Does the description disclose side effects, auth requirements, rate limits, or destructive behavior?

Annotations indicate readOnlyHint=false, destructiveHint=false, idempotentHint=false, openWorldHint=true, which align with the creation behavior. The description adds that the integration 'becomes the source for downstream providers and workspace access,' providing useful context beyond annotations. However, it does not detail side effects, authentication requirements, or rate limits, leaving some gaps.

Agents need to know what a tool does to the world before calling it. Descriptions should go beyond structured annotations to explain consequences.

Conciseness5/5

Is the description appropriately sized, front-loaded, and free of redundancy?

The description is three sentences, front-loading the core action and including key context about downstream usage and return values. No extraneous detail—every sentence adds value.

Shorter descriptions cost fewer tokens and are easier for agents to parse. Every sentence should earn its place.

Completeness4/5

Given the tool's complexity, does the description cover enough for an agent to succeed on first attempt?

Given the complexity of 15 parameters and full schema coverage, the description covers the main purpose, side effects, and return values. The output schema exists and mentions returning id and slug. It is sufficiently complete for an experienced user, though it could briefly note that many parameters are optional.

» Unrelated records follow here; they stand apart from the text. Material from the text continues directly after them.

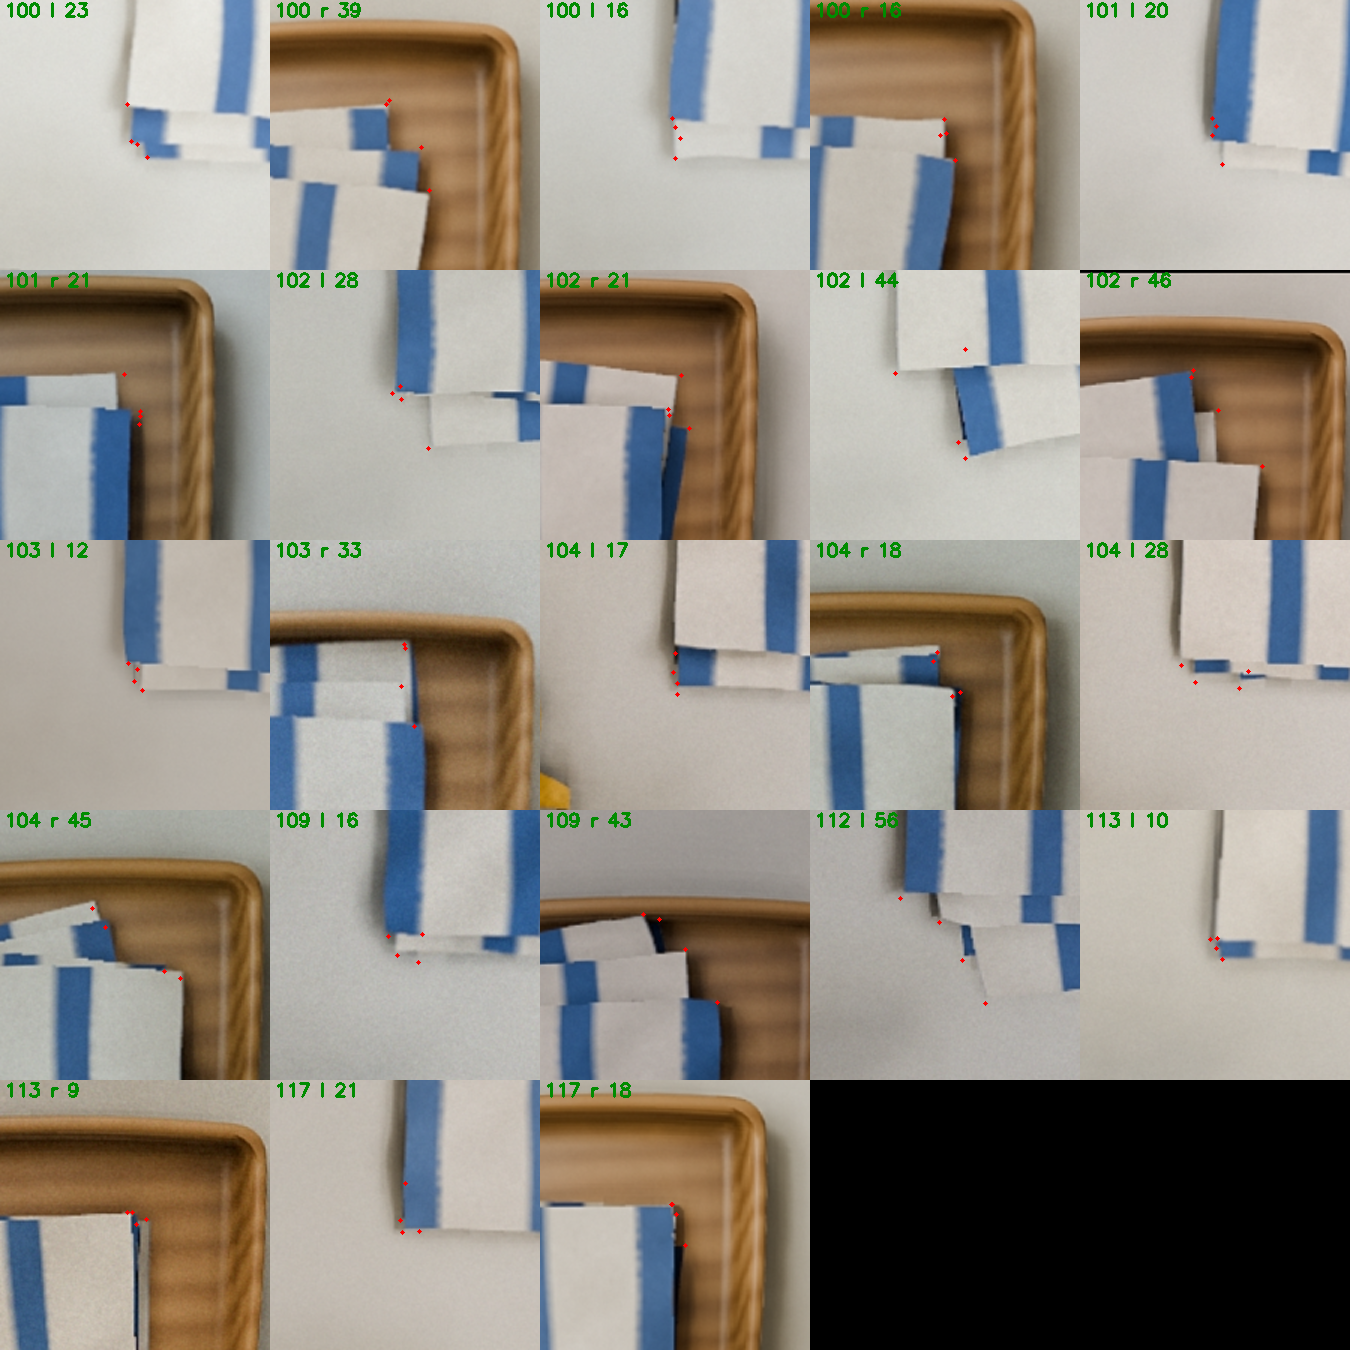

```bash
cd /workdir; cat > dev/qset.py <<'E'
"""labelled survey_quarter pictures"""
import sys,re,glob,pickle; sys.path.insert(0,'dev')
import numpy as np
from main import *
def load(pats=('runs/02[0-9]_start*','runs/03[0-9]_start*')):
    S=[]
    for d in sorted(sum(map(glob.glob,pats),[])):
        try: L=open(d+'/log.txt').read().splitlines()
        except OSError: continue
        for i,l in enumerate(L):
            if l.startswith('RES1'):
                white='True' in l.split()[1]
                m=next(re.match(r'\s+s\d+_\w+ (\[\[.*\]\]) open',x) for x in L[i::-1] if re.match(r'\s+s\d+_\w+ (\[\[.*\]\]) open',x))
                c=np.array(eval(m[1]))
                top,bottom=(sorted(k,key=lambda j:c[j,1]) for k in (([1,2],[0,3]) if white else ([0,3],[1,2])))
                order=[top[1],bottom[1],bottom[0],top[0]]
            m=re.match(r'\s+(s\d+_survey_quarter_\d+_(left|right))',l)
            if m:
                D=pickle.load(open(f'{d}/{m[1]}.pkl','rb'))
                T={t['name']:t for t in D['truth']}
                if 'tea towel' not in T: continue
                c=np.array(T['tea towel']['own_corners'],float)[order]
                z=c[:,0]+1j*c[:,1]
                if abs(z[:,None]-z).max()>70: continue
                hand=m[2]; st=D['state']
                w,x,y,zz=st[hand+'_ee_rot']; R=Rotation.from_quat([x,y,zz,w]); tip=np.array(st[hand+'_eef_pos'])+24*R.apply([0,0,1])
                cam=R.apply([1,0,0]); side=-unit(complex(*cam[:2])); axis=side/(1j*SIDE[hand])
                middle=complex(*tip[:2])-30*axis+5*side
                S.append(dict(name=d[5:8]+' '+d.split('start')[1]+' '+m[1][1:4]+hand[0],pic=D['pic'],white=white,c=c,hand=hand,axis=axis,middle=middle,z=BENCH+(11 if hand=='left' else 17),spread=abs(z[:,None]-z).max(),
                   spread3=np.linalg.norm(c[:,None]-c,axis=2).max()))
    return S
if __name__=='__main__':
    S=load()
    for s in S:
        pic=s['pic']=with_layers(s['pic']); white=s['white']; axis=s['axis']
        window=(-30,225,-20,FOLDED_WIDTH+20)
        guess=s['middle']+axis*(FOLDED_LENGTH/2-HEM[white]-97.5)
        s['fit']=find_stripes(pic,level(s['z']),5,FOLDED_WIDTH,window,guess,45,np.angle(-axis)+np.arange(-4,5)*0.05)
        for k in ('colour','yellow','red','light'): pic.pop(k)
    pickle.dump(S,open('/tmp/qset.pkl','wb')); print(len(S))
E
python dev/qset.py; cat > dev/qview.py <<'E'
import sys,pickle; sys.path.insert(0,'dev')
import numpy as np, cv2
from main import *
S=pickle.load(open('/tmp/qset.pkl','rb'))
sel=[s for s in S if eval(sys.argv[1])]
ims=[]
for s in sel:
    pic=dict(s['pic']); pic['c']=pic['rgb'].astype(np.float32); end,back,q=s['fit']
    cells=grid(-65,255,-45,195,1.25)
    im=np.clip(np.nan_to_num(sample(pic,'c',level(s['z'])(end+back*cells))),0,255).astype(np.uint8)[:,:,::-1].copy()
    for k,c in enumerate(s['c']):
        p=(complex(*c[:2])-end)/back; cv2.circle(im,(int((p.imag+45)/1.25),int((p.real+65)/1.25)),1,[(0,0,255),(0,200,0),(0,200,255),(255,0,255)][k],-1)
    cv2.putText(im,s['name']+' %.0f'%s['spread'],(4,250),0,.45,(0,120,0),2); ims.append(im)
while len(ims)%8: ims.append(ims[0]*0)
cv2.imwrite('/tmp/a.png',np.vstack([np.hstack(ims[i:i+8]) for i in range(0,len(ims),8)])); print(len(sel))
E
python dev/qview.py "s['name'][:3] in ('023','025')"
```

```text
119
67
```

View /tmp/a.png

Complex tools with many parameters or behaviors need more documentation. Simple tools need less. This dimension scales expectations accordingly.

Parameters3/5

Does the description clarify parameter syntax, constraints, interactions, or defaults beyond what the schema provides?

Input schema has 100% coverage with descriptions for all 15 parameters. The description only adds 'some backends need provider-specific fields' without enriching specific parameter meanings. This meets the baseline of 3 as schema already handles semantics.

Input schemas describe structure but not intent. Descriptions should explain non-obvious parameter relationships and valid value ranges.

Purpose4/5

Does the description clearly state what the tool does and how it differs from similar tools?

The description clearly states it creates an org-level provider integration, specifying that it becomes the source for downstream providers and workspace access. It distinguishes from siblings like create_provider and create_mcp_integration by mentioning org-level scope and downstream usage, though not explicitly naming alternatives.

Agents choose between tools based on descriptions. A clear purpose with a specific verb and resource helps agents select the right tool.

Usage Guidelines3/5

Does the description explain when to use this tool, when not to, or what alternatives exist?

The description implies usage by stating 'org-level' and mentioning provider-specific fields, but lacks explicit guidance on when to use this tool versus alternatives like create_provider or create_mcp_integration. No explicit when-not-to-use or alternative recommendations.

Agents often have multiple tools that could apply. Explicit usage guidance like "use X instead of Y when Z" prevents misuse.